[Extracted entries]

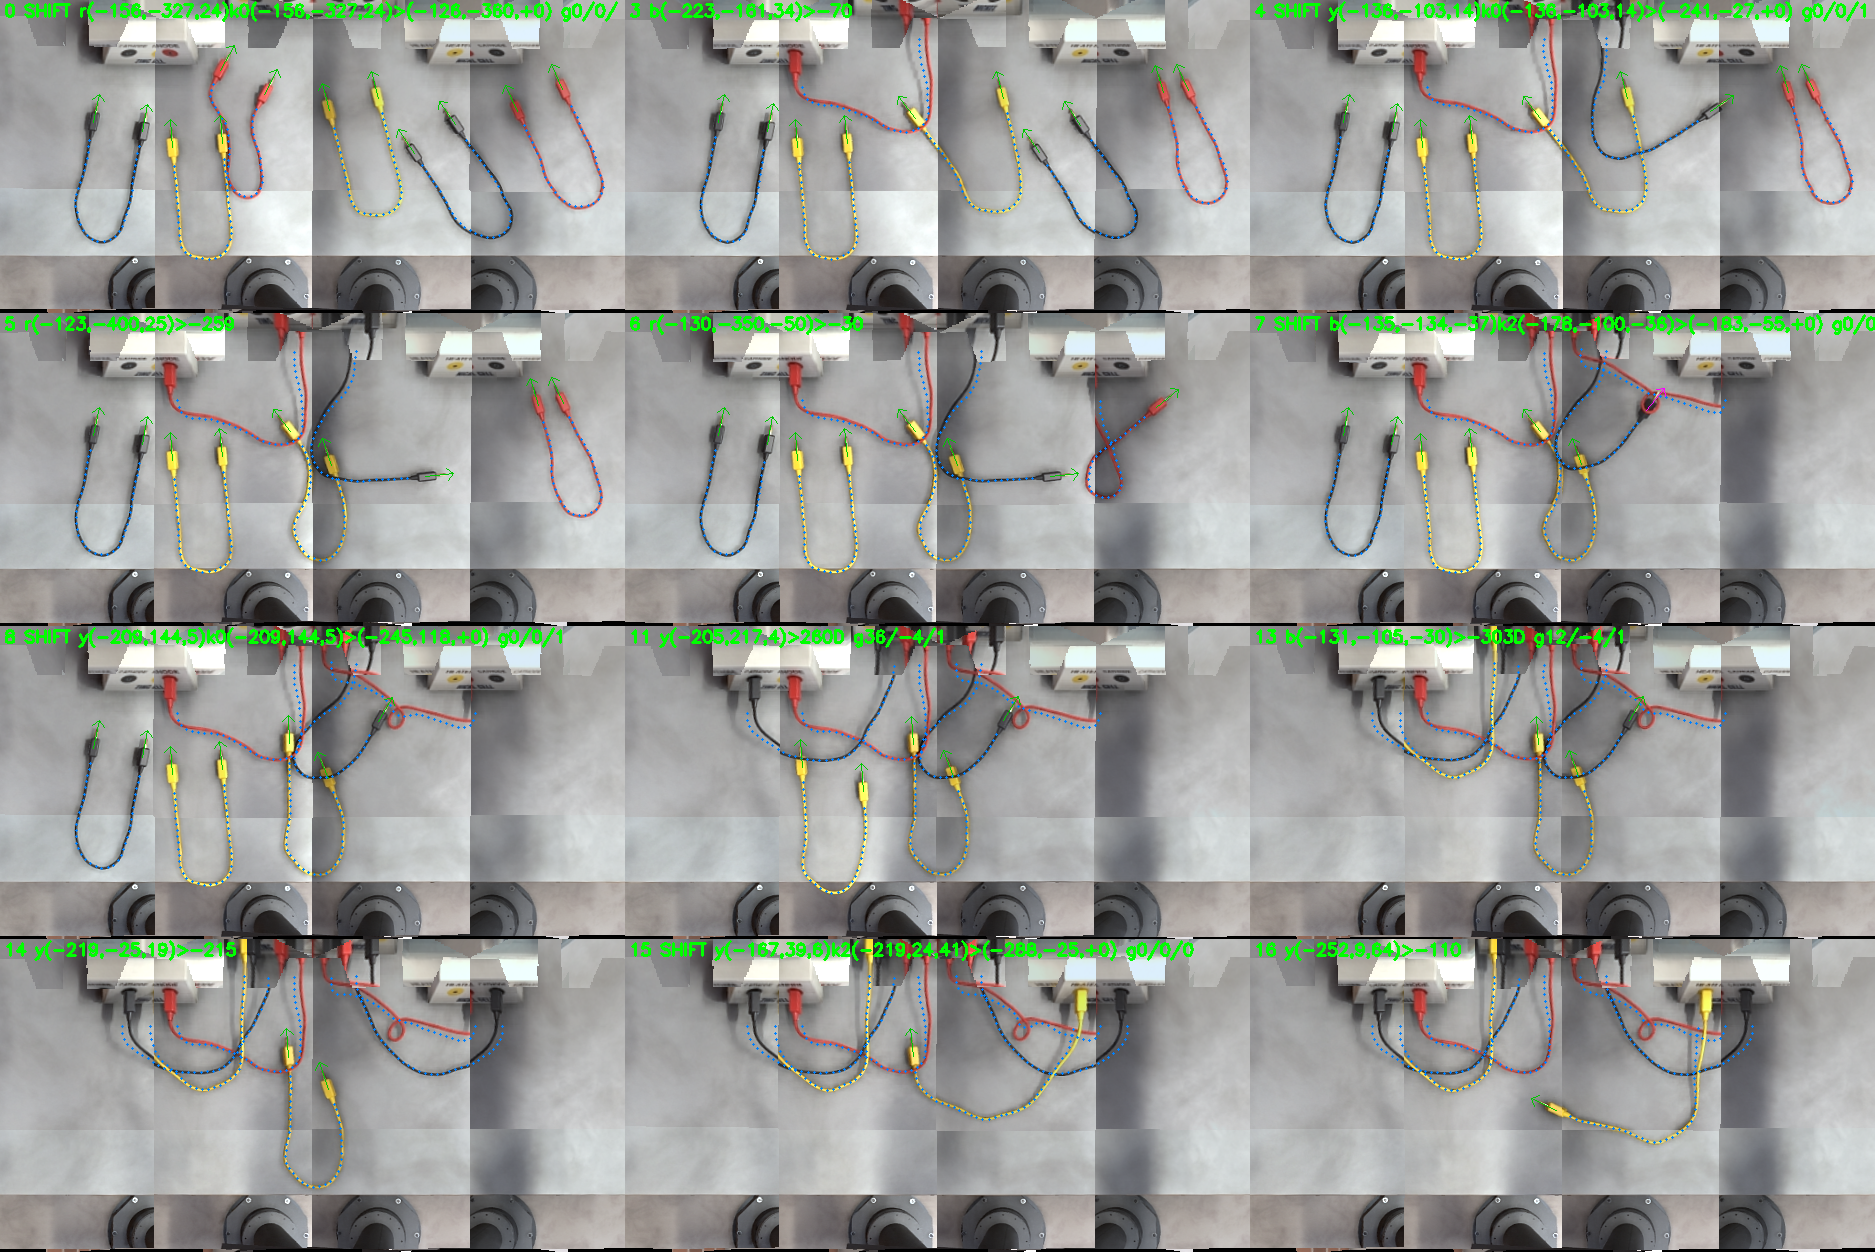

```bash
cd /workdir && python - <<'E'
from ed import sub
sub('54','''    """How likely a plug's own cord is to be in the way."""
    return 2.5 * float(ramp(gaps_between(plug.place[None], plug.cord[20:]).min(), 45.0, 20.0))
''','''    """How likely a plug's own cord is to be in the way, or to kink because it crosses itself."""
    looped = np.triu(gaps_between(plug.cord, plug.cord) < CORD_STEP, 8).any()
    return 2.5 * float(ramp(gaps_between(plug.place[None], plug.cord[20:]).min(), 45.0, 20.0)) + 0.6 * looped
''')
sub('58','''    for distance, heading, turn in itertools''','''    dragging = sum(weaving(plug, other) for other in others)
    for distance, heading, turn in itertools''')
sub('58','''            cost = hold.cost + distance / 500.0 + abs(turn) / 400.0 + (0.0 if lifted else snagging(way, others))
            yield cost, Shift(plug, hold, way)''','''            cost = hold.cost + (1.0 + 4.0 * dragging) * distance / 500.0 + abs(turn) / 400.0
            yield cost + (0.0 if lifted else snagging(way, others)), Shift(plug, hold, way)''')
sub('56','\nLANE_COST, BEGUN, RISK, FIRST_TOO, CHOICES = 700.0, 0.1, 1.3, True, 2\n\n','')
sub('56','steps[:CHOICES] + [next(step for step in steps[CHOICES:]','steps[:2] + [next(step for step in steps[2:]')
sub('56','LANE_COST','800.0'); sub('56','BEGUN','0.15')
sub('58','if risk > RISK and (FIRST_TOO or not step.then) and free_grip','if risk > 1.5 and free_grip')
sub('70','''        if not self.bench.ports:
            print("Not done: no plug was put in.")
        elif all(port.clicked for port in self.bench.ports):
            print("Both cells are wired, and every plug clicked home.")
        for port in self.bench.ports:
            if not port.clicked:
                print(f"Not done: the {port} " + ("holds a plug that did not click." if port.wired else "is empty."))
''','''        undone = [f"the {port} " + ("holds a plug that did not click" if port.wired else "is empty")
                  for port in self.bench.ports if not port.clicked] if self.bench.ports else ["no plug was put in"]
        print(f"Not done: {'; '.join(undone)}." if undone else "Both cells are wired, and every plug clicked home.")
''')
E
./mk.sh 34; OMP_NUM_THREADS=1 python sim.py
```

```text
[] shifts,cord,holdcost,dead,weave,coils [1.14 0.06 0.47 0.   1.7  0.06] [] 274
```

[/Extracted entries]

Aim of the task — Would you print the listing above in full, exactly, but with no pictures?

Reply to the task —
```bash
cd /workdir && python - <<'E'
from ed import sub
sub('54','''    """How likely a plug's own cord is to be in the way."""
    return 2.5 * float(ramp(gaps_between(plug.place[None], plug.cord[20:]).min(), 45.0, 20.0))
''','''    """How likely a plug's own cord is to be in the way, or to kink because it crosses itself."""
    looped = np.triu(gaps_between(plug.cord, plug.cord) < CORD_STEP, 8).any()
    return 2.5 * float(ramp(gaps_between(plug.place[None], plug.cord[20:]).min(), 45.0, 20.0)) + 0.6 * looped
''')
sub('58','''    for distance, heading, turn in itertools''','''    dragging = sum(weaving(plug, other) for other in others)
    for distance, heading, turn in itertools''')
sub('58','''            cost = hold.cost + distance / 500.0 + abs(turn) / 400.0 + (0.0 if lifted else snagging(way, others))
            yield cost, Shift(plug, hold, way)''','''            cost = hold.cost + (1.0 + 4.0 * dragging) * distance / 500.0 + abs(turn) / 400.0
            yield cost + (0.0 if lifted else snagging(way, others)), Shift(plug, hold, way)''')
sub('56','\nLANE_COST, BEGUN, RISK, FIRST_TOO, CHOICES = 700.0, 0.1, 1.3, True, 2\n\n','')
sub('56','steps[:CHOICES] + [next(step for step in steps[CHOICES:]','steps[:2] + [next(step for step in steps[2:]')
sub('56','LANE_COST','800.0'); sub('56','BEGUN','0.15')
sub('58','if risk > RISK and (FIRST_TOO or not step.then) and free_grip','if risk > 1.5 and free_grip')
sub('70','''        if not self.bench.ports:
            print("Not done: no plug was put in.")
        elif all(port.clicked for port in self.bench.ports):
            print("Both cells are wired, and every plug clicked home.")
        for port in self.bench.ports:
            if not port.clicked:
                print(f"Not done: the {port} " + ("holds a plug that did not click." if port.wired else "is empty."))
''','''        undone = [f"the {port} " + ("holds a plug that did not click" if port.wired else "is empty")
                  for port in self.bench.ports if not port.clicked] if self.bench.ports else ["no plug was put in"]
        print(f"Not done: {'; '.join(undone)}." if undone else "Both cells are wired, and every plug clicked home.")
''')
E
./mk.sh 34; OMP_NUM_THREADS=1 python sim.py
```

```text
[] shifts,cord,holdcost,dead,weave,coils [1.14 0.06 0.47 0.   1.7  0.06] [] 274
```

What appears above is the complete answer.